5 Common Startup Financial Modeling Mistakes
Updated: May 3, 2022
A startup's financial model is critical to attracting investors. Make sure you're covering all your bases by avoiding these five common mistakes.
1. Your financial model is a numerical pitch deck
Your startup’s financial model is more than just an internal planning tool, Many founders focus mainly on their pitch decks during the preparation phase of their fundraising campaigns. The industry encourages it, with a myriad of resources and courses on how to prepare a great pitch deck, many with an even stronger focus on how to deliver the perfect pitch, even though face-to-face presentation happens much less these days. It’s completely logical to focus on your pitch deck, given that it’s the first piece of collateral to be sent out to potential investors, but ignoring your financial model as a result is a recipe for disaster.
Ignore your financial model at your peril!
Your startup’s financial model is important, but did you realize just how much it can tell potential investors? Use your financial model to demonstrate your growth potential, key drivers of revenue, scalability, and even the quality of your team. Our investability rating assessors and AI model learn at least as much about a company and the quality of its investor proposition from its financial model as we do from its pitch deck.
Bottom line: Give your financial model as much care and attention as you give your investor presentation.
2. Remember who you are audience is
Many startup financial models used for fundraising ARE internal planning tools, but you don’t need to highlight that fact. A third party should be able to read and understand your model to extract its maximum value.
Present your assumptions clearly and logically, using formulae to “show your work”. Avoid using hard-wired numbers so that the reviewer can understand your calculations.
As we see a lot of financial models, want to know one of our pet hates? Headcount tables that don’t specify the title or function of the resource, but just use a first name as the label. It’s as much of a let-down to the reader as a very prominent typo.
Remember, most investors, and certainly, all VCs, have had formal financial training and can spot a formula error in an instant. You wouldn’t be proud of typos in your investor presentation, so make sure you audit your financial model before you send it out. Better still, get someone else to do it for you.

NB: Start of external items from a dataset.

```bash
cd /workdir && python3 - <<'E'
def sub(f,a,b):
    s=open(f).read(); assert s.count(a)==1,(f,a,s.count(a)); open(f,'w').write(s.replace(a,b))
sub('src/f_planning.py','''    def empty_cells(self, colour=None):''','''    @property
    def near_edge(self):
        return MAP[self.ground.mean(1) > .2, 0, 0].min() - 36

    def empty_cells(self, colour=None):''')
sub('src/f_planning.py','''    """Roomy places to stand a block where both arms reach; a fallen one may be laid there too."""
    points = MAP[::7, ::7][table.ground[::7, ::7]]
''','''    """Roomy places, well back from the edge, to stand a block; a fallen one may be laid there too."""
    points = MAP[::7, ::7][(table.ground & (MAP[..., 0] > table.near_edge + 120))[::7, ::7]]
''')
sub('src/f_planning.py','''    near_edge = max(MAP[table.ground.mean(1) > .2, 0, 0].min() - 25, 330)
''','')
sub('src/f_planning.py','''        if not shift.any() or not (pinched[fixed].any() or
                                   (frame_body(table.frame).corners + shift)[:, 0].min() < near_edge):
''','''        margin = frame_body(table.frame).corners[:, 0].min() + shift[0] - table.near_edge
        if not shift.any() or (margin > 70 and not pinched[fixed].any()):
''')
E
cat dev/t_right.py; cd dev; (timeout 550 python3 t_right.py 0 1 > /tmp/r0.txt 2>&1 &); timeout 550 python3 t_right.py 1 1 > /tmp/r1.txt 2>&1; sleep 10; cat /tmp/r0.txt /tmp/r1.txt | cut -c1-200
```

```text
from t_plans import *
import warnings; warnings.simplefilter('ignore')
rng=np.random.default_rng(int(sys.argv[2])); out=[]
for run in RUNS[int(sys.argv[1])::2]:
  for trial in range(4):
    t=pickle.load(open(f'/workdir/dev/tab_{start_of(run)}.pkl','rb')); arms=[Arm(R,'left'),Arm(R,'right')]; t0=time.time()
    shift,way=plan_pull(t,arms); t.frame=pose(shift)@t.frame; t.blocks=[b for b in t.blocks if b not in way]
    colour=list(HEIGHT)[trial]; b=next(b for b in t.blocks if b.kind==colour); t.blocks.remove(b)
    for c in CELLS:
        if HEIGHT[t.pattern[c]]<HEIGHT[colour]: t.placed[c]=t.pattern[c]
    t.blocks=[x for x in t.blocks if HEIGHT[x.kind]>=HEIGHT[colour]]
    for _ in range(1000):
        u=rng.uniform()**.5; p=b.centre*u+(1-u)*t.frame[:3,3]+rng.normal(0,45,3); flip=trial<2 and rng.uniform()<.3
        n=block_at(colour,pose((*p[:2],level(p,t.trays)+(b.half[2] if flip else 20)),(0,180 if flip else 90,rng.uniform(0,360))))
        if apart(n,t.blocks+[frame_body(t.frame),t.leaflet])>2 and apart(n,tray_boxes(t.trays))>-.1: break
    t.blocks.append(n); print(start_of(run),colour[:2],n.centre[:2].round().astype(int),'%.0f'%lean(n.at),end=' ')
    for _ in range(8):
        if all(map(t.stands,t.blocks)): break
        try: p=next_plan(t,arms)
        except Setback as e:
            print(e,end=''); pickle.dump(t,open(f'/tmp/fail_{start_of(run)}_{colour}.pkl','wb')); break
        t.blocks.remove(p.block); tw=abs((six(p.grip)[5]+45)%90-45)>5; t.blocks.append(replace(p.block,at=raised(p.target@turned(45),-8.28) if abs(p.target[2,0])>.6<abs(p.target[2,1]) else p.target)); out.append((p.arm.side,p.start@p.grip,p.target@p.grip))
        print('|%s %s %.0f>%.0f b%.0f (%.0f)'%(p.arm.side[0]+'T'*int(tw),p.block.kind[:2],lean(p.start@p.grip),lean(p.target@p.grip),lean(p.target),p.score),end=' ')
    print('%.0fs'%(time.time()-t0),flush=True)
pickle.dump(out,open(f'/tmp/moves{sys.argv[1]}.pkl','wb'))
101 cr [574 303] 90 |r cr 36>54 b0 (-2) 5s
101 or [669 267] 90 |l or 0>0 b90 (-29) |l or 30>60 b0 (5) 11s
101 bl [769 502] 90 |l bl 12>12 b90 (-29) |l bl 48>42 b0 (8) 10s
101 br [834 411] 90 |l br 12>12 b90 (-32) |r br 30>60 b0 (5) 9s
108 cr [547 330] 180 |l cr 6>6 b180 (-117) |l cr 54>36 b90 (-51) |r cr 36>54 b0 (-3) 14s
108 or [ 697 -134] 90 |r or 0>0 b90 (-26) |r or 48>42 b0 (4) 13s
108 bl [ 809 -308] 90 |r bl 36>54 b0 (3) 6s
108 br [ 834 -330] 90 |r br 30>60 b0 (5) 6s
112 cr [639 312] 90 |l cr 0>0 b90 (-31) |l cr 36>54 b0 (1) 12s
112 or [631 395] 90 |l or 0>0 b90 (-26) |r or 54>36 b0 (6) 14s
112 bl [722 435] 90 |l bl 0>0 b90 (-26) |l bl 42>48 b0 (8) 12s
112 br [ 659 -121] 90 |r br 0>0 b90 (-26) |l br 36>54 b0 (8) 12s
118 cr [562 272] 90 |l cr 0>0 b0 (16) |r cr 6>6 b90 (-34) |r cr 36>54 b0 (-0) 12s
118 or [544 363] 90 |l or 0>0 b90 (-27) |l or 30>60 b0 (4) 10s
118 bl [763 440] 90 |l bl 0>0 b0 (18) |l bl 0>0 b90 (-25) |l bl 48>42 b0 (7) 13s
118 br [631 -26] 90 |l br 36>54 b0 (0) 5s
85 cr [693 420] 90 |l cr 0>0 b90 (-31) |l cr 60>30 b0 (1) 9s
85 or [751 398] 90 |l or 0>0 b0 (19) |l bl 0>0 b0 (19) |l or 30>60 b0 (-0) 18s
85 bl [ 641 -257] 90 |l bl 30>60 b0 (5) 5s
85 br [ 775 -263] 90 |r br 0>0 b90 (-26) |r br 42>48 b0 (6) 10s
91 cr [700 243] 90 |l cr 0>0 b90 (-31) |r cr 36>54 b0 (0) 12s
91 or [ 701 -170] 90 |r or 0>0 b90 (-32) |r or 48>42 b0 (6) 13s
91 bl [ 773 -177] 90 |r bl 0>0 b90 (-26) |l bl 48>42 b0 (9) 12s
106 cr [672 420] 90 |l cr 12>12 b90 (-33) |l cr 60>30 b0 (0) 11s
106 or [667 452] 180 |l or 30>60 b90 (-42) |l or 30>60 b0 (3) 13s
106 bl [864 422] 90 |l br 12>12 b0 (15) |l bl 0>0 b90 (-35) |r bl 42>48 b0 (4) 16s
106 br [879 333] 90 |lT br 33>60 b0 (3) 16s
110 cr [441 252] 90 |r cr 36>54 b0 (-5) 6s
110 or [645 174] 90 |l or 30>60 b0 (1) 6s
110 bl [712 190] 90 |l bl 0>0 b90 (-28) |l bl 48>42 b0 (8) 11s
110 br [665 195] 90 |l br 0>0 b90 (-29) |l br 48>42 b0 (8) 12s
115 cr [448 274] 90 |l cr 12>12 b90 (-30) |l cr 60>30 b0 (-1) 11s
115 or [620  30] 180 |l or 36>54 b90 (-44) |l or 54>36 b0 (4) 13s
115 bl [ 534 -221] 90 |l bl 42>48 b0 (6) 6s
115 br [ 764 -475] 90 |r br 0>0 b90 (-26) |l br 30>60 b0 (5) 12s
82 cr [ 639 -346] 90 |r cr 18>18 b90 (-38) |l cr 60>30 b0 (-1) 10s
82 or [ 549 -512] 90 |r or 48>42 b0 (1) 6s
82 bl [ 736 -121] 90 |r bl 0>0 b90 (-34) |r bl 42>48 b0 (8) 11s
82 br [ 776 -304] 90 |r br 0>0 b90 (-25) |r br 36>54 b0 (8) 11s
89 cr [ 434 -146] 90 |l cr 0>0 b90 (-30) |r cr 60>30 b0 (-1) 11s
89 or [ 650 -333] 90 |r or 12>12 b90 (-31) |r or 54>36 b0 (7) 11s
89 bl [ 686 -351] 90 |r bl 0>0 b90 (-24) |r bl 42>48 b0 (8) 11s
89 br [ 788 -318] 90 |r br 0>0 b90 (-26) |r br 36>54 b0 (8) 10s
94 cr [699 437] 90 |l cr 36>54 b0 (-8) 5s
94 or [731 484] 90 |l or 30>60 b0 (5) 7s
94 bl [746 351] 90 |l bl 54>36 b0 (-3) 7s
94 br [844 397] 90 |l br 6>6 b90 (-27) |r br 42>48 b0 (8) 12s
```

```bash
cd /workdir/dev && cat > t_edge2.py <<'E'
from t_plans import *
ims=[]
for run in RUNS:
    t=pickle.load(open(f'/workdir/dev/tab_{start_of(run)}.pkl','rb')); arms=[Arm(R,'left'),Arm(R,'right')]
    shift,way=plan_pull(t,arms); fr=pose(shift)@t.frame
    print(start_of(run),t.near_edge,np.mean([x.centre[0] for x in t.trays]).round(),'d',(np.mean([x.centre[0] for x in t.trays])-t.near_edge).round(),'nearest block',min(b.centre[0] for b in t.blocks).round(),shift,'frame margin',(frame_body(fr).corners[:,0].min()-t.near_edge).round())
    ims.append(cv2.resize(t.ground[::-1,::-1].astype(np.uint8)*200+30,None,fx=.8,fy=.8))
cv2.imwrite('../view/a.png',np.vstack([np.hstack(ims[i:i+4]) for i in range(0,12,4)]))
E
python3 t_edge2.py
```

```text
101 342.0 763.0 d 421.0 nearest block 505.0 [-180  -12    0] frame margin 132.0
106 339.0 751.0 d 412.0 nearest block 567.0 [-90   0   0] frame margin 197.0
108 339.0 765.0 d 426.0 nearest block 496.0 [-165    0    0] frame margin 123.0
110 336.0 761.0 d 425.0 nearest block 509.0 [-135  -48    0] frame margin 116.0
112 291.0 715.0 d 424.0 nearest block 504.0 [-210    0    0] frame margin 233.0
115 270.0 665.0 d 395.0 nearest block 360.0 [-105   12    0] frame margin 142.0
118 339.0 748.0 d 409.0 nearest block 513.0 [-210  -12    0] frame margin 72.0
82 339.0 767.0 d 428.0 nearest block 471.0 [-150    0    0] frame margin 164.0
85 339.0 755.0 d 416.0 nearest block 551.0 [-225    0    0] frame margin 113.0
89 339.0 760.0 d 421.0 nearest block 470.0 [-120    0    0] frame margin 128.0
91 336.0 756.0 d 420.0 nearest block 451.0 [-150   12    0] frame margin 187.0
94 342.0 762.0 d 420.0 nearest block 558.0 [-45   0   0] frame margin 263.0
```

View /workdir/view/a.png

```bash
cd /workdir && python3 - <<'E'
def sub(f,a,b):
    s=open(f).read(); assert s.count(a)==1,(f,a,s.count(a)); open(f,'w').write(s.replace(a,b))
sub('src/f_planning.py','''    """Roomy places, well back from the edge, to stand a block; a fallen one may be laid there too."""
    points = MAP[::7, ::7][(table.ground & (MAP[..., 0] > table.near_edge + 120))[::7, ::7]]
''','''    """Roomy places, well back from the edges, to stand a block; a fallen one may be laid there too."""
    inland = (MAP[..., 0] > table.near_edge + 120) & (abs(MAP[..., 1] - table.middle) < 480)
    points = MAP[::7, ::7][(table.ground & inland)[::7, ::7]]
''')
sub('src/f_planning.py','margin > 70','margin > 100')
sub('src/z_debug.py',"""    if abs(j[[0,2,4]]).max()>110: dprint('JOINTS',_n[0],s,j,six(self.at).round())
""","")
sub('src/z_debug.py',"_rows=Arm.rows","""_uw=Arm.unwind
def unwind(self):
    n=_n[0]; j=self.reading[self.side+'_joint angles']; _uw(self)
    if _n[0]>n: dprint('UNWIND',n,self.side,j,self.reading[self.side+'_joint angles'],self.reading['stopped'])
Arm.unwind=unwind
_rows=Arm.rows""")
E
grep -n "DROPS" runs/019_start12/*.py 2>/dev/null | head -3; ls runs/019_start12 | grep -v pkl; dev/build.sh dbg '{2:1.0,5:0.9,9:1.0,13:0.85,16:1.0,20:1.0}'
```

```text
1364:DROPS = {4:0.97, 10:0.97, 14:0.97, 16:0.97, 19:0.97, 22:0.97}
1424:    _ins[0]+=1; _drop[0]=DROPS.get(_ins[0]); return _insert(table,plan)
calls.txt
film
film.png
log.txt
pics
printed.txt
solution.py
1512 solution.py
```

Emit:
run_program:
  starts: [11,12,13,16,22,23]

Our favourite trick? Send your model to a trusted friend, colleague or fellow founder and ask them to find the three deliberate errors. They will always find something you missed.
3. Make the logic for growth clear
Your financial model is like a pitch deck with superpowers. It tells your startup’s value creation story logically and persuasively. So use it to your advantage! To strike a balance between conservatism and exuberance - think about logical ambition. That is, a clearly set out value build-up based on sensible assumptions but with a growth mindset.
Investors are on high alert for growth assumptions that lack credibility but equally applaud sensibly-presented ambition. Nobody knows how your eventual financial performance will actually turn out (aside from knowing it will be nothing like the projections) but the detailed and rational presentation of an attractive growth story will always win through.
4. Make sure your model and your pitch deck match
Inconsistencies between your investor presentation and financial model are a big turn-off for investors. Errors like this are usually caused by poor version control or insufficient sleep. They suggest a lack of care and attention to detail and nothing can destroy your credibility faster.
Less destructive, but still to be avoided, are differences in your presentation. For example, lines of business that are labelled differently in your pitch deck and your financial model, or cash flow line items being aggregated differently.
Top tip: Make it as easy as possible for investors to connect the dots from one document to the other.
5. Tell the story the investor wants to hear
Have you ever asked a shoe shop for a particular shoe in a particular size, only to be told, “sorry we have it in every size but yours?” It’s not useful.
So why do so many startups present financial models to investors that don’t demonstrate the growth potential an investor requires? Investors are smart — they know things won’t turn out as initially planned. But they will still expect to see numbers presented which generate typical target returns.
Similarly, investors are concerned about cash. The highlight of your model should demonstrate how their funding will be deployed; over what time period; and what the business will have achieved as a result of that investment. Show them also how much additional funding will be required before your business will reach break-even; and how much cash the mature business is capable of generating.
Top tip: Present profits as well as cash flow by all means, but ensure that cash is highlighted.
Building a great financial model is not easy. It requires skillsets that many founders don’t naturally have. But there are many advisors and consultants out there who are willing to help, and loads of online resources to guide you through the process.
Your financial model is at least as important in the presentation of your investor proposition as your pitch deck. It can give you and your team huge credibility, or destroy it in a heartbeat. Take the time to get it right, and always have it audited and sense-checked by a friendly advisor or mentor.